The Ibrox side played a curious semi final. Kicking into the wind in the first half they looked composed, but after the interval, with the elements acting to their advantage, they fell away. Tactically, the switching of Alex MacDonald to the left wing robbed the side of where it was needed, farther back.

It was, for Rangers, a bad defeat as one doorway to another season of European competition was shut in their face. But they fought to the end, their spirit unbroken.But Celtic, on this Hampden evidence, remain by some distance Scotland's best club team of the present time, much as they have done over the last decade.
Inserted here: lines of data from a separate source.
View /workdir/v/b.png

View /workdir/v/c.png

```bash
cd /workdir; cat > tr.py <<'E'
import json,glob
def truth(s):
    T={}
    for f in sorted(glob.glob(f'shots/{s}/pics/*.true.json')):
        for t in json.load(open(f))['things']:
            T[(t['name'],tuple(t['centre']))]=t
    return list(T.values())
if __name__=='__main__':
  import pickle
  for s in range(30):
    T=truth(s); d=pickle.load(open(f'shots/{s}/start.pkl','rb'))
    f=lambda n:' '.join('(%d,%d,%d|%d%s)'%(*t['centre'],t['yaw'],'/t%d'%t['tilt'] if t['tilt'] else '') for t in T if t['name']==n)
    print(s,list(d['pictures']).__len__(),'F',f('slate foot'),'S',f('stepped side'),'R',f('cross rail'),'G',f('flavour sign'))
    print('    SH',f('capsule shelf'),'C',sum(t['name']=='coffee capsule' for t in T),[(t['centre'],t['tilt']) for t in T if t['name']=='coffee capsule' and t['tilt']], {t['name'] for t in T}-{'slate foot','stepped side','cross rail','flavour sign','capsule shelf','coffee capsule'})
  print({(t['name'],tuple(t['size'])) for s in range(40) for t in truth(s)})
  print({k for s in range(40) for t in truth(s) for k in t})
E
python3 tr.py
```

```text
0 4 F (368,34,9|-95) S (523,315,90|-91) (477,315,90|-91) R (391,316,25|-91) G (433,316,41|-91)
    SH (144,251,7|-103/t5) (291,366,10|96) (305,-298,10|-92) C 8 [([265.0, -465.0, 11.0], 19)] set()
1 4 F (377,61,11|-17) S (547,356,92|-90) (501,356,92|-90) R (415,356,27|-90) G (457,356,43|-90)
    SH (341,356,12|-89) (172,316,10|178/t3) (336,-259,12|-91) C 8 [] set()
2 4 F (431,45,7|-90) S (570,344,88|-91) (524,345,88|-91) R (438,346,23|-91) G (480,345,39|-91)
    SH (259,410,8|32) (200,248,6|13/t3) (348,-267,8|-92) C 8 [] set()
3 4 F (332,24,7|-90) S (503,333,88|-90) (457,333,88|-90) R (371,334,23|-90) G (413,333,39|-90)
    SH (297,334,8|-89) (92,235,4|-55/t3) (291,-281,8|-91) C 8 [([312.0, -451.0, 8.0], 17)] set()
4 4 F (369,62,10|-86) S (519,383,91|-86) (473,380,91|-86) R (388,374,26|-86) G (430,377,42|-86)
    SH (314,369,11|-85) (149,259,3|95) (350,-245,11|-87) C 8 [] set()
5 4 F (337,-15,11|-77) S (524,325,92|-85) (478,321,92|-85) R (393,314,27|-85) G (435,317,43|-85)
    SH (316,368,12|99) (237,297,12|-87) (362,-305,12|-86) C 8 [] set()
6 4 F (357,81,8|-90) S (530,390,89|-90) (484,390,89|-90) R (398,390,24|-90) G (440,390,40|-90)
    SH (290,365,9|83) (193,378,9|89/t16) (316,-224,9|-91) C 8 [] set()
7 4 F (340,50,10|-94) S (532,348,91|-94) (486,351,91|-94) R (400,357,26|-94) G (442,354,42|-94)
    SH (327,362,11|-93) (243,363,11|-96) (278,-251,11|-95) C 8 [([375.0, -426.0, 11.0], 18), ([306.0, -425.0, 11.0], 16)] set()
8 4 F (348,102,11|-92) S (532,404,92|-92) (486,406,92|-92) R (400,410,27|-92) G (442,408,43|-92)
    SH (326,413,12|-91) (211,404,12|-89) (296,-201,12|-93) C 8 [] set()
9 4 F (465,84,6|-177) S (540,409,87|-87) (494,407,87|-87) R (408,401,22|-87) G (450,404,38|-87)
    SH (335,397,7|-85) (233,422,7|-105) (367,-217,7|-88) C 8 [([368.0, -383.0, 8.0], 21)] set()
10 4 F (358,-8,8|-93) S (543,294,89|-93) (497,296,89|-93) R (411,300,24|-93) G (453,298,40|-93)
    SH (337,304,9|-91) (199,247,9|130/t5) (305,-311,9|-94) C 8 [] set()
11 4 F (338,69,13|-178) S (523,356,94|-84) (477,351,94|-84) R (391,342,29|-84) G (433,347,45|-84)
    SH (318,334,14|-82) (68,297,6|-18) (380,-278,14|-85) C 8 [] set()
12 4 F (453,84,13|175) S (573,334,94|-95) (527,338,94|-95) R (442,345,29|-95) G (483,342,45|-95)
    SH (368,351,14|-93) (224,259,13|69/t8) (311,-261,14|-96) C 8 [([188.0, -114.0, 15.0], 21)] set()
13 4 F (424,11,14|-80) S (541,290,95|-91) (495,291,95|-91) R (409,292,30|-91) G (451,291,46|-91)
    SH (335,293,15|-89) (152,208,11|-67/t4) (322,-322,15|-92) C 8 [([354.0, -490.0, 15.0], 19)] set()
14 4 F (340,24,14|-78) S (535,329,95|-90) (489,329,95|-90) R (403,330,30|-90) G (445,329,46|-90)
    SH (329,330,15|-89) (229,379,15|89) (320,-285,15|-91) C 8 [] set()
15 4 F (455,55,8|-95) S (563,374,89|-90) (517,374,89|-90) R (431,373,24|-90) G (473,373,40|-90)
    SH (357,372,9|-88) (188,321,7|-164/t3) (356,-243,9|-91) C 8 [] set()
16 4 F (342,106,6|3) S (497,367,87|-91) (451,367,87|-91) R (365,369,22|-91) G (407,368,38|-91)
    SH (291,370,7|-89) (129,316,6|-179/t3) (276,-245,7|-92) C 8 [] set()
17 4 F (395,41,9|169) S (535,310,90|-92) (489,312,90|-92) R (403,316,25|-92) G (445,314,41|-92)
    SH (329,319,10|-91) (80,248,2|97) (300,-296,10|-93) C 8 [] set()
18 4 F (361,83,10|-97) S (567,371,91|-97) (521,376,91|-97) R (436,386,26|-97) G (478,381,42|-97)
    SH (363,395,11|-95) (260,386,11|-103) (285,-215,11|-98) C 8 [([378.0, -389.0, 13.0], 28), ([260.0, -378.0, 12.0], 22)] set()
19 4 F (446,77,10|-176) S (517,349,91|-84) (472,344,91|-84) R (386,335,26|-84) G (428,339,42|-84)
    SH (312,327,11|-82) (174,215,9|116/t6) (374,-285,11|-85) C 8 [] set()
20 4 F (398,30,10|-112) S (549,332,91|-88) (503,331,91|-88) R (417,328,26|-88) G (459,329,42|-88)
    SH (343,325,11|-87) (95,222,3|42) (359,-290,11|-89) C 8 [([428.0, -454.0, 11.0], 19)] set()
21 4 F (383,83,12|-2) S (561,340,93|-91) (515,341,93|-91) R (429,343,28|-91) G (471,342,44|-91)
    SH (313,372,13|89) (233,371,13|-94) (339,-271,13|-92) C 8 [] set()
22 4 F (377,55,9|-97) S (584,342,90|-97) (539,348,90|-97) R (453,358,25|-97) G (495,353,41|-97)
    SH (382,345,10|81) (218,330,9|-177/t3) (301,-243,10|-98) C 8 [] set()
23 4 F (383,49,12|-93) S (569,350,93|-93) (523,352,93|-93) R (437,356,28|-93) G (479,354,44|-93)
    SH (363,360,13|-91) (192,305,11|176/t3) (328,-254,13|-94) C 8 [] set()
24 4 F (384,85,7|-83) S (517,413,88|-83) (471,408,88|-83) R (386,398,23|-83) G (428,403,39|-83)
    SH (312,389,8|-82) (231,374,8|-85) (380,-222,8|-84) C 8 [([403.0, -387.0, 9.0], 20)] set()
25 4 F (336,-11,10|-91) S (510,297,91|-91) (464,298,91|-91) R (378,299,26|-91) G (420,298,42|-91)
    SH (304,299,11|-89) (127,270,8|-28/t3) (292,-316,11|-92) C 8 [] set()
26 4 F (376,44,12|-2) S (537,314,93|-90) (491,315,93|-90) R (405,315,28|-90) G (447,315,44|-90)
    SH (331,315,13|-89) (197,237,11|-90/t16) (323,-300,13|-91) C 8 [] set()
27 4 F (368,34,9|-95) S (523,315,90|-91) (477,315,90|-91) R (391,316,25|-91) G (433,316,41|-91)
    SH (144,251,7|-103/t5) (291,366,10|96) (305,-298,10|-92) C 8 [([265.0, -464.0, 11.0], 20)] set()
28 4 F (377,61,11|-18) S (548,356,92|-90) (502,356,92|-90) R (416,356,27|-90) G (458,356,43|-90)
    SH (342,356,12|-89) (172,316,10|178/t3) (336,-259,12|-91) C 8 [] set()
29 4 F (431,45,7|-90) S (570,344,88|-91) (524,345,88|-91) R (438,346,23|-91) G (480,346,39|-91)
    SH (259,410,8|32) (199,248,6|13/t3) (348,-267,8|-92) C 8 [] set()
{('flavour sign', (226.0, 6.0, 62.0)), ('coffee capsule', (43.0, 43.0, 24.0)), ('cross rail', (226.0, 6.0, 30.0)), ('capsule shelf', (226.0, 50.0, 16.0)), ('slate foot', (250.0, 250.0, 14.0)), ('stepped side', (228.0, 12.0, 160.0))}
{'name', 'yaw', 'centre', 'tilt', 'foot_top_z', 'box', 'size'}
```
Ten in a row is too long a chain of events to ascribe to coincidence.

This was another hard and unrelenting Old Firm game, full of indiscreet and indecent tackles, which ended with three men – Jackson, MacDonald and Wilson being booked.

Celtic contrived the start they wanted, using Wilson at centre forward, held upfield to exploit the offside experiment and under orders to run the pace out of Rangers legs. He did so and left others to exploit the gaps.

After 34 minutes Celtic struck. Dalglish drove a low cross and McCloy, diving awkwardly, full of angular limbs, could not gather the ball. Mathieson kicked off the line as it spun clear, but contrived only to give Dalglish another creatice chance. This time the ball was floated into the centre and Hood pushed a smart header into the empty net.

But it was not, for a while, to be easy for Celtic. Rangers found an ally in adversity and three minutes later they were deservedly level. Greig, as always at the heart of every matter, broke up the midfield play and edged towards the penalty area. Once there he played the square pass to MacDonald on the left and the winger hit a vicious curving cross which flew across the face of Ally Hunter before spiralling into the net – the game's best goal.

There it rested until half time with Rangers, the favourites, downwind. But the expected never happened as Celtic locked up the middle, tackled even harder and eventually sucked their opponents dry.

They scored again after 55 minutes when Jackson was forced into a desperate tackle on Wilson which left the winger almost on the track. Callaghan took the free kick and McNeill, having stolen silently to the far post, headed strongly and accurately back across the goal. Hood again was present to stick the ball over the line. This time there was no reply, for Hay's damaging tackles had taken effect and Rangers were short of inventive ideas.

Manager Wallace threw on Derek Johnstone as an extra striker in place of McLean who had disappeared but the teenager had hardly arrived before Hood had completed his hat trick to take the Semi Final beyond recall. Again it was a Dalglish pass and he looked offside as he strode across the penalty area to stroke the ball past the reach of McCloy. This was balanced by another tremendous Hood shot which looked onside that was disallowed only a few seconds later.

So the terraces were cleared with Celtic songs being sung loudly and enthusiastically, if untunefully. Once more out of a period of some concern inside the club the right answers had been found and the Celts had beaten Rangers for the third time this season.